How to make sure you are successful: final tips
The most successful candidates are the ones who present as genuine people who will be easy to get along with on a daily basis. You will be nervous, so expect to be nervous. Here are some further tips to help you make the dream residency yours:
1. Practice with people who don’t know you well
They will give you the best and most real advice. The camera doesn’t lie either. Record you practicing and prepare to be honest with yourself about areas to improve. This is not the time for family and friends, who may only see the best of you.
2. Read the ‘values’ or ‘mission statement’ of your interview institutions
They may have them, they may not. These can seem a bit vague and non-specific when read at first, but you can guarantee that all the important staff members will have been involved in creating them and signing them off. You don’t have to be able to evidence how you fly the flag for each value, but try making one into a talking point in a practice interview.
3. Take notes
Practice this in mock interviews.
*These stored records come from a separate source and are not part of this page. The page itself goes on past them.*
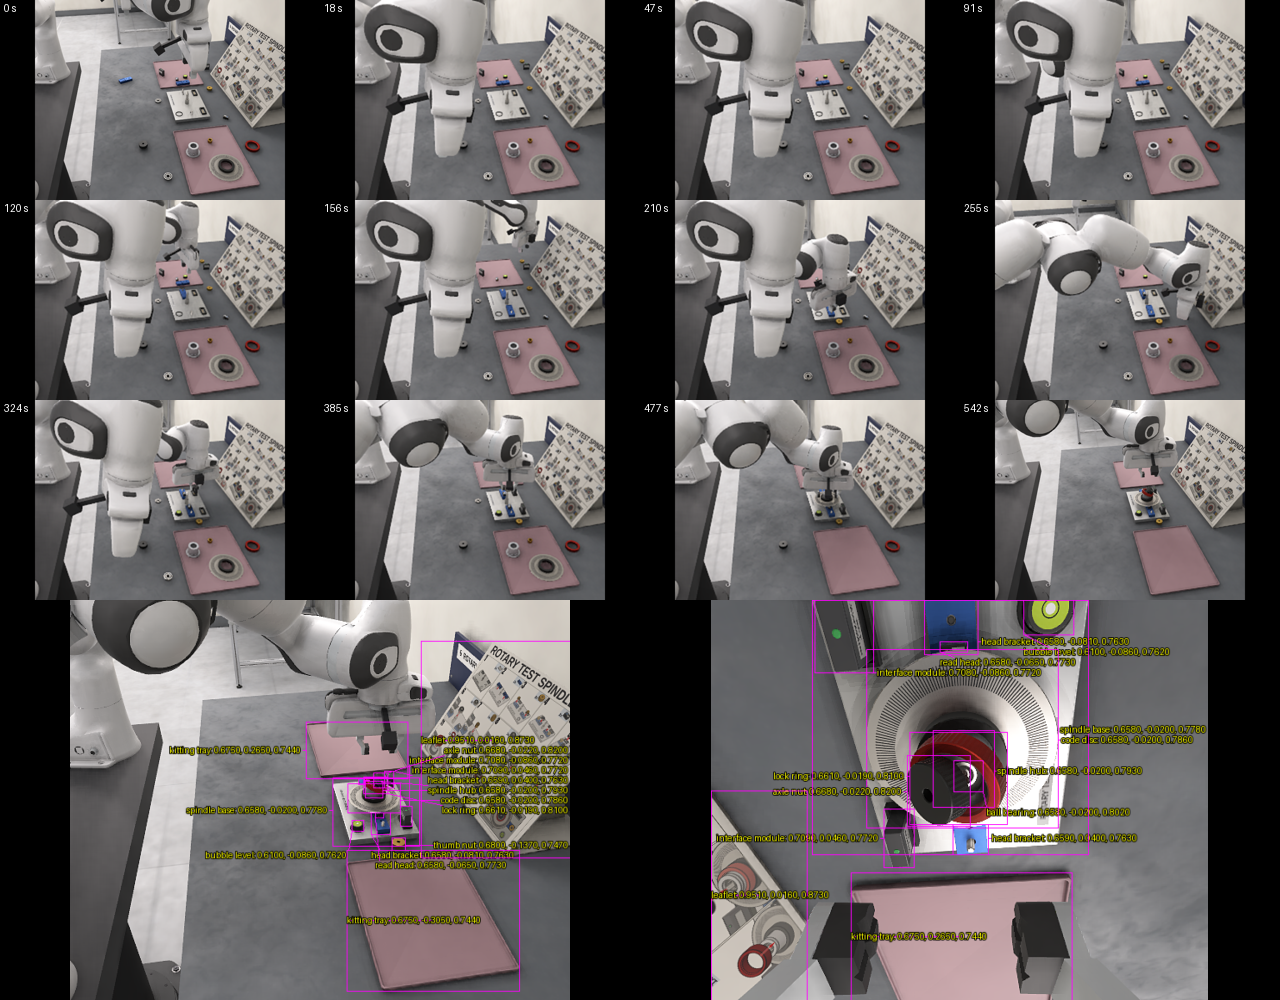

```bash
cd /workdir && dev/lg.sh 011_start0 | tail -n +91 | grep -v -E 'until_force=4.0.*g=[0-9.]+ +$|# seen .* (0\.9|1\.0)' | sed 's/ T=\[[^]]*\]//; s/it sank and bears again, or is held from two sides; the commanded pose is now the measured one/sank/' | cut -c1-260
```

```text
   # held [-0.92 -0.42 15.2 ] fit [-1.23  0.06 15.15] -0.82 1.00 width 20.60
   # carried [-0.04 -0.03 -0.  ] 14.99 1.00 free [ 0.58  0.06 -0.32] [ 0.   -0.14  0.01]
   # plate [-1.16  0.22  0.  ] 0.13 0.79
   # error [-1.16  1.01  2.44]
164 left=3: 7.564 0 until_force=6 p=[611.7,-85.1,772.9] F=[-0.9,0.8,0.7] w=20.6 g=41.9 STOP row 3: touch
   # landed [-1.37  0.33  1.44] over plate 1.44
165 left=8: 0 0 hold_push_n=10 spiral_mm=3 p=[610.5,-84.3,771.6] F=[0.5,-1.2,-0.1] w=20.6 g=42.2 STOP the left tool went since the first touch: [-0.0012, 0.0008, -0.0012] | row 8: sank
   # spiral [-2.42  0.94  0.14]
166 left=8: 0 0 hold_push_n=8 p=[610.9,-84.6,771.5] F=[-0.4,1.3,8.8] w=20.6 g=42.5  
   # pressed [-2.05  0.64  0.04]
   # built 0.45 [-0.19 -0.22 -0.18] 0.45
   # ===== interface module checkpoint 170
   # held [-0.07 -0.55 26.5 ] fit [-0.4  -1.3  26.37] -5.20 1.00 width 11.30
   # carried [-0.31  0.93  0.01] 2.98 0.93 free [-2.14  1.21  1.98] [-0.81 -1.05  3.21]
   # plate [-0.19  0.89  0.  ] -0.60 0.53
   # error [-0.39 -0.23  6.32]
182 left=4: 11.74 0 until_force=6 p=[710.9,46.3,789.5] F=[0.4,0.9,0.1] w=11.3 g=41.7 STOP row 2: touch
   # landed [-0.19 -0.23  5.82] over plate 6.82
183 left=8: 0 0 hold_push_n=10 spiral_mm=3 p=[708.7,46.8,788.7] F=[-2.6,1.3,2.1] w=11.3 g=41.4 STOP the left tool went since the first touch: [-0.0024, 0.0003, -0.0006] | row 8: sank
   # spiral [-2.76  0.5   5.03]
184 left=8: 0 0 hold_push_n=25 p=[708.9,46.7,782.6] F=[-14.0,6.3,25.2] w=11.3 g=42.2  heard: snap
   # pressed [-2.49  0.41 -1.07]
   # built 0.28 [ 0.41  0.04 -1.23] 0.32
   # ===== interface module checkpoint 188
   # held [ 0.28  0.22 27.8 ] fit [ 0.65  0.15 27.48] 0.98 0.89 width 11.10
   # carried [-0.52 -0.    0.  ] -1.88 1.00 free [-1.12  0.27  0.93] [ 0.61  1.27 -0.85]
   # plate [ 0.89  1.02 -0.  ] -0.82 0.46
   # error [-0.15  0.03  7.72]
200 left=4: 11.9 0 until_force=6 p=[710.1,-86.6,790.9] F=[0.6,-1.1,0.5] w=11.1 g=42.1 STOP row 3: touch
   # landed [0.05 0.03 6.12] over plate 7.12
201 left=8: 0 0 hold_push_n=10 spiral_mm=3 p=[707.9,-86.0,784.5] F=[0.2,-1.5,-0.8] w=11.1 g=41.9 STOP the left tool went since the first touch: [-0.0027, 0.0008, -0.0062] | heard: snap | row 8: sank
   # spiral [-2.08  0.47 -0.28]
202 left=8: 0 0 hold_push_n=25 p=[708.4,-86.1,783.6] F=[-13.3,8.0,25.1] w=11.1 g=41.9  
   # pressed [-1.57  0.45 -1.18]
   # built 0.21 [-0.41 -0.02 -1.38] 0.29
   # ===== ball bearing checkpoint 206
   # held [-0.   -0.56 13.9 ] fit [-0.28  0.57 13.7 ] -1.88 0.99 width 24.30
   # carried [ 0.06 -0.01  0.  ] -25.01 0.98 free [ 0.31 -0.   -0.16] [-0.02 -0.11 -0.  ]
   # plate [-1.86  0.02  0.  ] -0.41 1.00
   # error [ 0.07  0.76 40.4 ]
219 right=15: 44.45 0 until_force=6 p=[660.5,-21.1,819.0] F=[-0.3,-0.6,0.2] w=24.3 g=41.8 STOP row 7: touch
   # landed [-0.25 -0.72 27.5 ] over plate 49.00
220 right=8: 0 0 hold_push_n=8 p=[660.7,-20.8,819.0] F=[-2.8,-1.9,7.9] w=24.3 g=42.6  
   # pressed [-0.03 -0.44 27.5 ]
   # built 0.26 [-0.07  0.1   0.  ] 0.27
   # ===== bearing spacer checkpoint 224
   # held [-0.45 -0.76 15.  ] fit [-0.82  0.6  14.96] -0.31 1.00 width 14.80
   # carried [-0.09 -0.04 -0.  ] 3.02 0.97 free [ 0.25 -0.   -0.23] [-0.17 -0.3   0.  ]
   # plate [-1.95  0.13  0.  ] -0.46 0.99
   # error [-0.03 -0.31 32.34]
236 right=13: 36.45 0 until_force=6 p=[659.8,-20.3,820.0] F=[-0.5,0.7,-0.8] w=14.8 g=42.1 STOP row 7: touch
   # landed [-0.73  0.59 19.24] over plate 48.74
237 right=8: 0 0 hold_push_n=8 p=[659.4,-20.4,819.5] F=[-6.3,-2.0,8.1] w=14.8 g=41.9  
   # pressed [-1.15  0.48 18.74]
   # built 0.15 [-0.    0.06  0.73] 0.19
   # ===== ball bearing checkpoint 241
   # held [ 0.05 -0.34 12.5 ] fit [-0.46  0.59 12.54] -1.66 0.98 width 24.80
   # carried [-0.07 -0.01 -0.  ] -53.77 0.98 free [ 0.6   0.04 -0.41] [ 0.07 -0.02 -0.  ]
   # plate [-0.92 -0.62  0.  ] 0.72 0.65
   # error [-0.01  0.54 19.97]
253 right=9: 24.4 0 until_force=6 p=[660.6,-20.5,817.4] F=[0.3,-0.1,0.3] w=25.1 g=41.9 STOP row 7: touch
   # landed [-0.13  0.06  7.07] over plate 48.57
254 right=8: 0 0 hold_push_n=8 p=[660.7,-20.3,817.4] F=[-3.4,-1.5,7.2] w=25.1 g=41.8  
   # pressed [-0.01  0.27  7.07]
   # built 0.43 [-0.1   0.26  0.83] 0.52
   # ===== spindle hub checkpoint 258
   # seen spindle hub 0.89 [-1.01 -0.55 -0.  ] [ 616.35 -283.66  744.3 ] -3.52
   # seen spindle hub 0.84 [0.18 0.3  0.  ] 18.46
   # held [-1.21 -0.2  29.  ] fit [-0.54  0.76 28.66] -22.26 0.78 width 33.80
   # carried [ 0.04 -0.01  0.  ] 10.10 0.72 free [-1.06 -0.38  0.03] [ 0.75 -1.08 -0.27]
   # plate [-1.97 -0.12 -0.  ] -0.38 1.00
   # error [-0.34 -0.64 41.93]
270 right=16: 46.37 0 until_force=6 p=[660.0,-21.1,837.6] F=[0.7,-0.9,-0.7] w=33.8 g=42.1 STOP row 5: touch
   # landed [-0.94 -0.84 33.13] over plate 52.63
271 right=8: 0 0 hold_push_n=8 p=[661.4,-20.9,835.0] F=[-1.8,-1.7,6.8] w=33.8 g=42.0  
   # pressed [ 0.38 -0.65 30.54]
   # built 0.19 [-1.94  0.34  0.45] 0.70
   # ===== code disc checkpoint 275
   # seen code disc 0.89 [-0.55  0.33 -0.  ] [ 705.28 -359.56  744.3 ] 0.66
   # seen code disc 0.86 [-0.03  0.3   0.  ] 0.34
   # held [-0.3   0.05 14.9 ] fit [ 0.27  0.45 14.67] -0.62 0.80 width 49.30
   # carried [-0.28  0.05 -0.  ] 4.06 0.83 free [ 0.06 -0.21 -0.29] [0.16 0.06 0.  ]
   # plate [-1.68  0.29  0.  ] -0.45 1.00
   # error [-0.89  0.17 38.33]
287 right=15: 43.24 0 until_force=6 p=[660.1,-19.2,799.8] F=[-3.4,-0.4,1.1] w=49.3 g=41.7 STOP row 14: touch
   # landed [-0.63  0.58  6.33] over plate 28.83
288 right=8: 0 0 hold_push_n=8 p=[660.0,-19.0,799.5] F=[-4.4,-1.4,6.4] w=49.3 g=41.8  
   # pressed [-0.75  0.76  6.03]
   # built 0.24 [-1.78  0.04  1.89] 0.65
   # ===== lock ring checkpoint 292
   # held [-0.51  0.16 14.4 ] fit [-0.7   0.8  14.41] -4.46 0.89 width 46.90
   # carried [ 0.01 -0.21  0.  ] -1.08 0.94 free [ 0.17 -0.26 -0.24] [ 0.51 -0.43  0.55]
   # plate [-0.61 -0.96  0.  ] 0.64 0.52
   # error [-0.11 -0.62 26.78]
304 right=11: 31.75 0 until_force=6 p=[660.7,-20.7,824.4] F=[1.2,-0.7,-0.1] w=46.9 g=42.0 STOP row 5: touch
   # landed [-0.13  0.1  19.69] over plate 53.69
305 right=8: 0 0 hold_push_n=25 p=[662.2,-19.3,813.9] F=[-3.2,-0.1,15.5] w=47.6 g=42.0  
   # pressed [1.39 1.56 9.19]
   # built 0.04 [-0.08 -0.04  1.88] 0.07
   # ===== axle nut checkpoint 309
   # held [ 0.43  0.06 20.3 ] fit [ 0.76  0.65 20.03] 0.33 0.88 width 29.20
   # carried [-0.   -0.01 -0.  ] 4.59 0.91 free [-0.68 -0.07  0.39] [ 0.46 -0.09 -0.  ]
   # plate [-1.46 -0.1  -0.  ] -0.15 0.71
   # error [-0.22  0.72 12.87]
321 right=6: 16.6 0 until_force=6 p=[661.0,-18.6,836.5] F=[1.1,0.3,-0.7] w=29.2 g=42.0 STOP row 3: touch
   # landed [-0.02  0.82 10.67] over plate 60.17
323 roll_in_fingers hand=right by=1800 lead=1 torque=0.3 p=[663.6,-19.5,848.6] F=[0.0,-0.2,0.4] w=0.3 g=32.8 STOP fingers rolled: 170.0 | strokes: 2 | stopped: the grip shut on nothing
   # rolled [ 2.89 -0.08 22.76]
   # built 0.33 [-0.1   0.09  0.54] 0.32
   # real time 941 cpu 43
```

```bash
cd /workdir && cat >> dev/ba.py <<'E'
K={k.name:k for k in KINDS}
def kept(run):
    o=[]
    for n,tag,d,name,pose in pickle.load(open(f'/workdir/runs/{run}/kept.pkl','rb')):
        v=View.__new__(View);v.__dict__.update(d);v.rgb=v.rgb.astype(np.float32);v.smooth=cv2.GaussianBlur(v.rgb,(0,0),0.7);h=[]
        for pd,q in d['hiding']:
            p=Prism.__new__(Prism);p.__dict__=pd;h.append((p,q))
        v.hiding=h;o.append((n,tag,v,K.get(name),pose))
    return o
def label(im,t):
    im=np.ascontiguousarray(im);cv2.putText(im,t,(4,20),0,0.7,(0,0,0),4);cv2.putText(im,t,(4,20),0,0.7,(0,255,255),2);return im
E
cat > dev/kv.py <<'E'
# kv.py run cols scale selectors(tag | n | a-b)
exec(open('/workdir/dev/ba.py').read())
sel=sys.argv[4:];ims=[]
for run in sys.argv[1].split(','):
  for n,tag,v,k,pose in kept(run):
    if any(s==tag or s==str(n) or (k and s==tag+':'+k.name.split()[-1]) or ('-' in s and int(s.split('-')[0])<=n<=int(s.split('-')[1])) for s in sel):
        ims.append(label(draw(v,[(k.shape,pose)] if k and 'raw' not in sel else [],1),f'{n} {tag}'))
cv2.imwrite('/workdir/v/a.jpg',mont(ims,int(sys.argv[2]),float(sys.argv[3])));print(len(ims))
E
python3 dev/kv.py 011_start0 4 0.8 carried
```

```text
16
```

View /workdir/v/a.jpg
Don’t make this important interview your first one! Taking a few brief notes will help you refer to something specific if you chose to send a thank you note or email (which you should). When they speak, making notes will show you are taking them seriously. Also try to look up for eye contact.
4. All contact is part of the interview
The emails you send to arrange time and place should be warm, polite and typo-free. Any phone contact with the institution makes an impression. Consider all optional events as mandatory. Not everyone will. These are a chance to meet faculty and maybe even spend some one-on-one time with the people who then interview you.
Treat everyone you come across with respect, including all fellow applicants. You could be working with them in future and you never know who might be watching.
5. Most importantly, give yourself time
This applies at every stage. Schedule time for prep, mock interviews and research. Arrive in the city the night before, leave plenty of time to get there so you do not appear rushed or disheveled.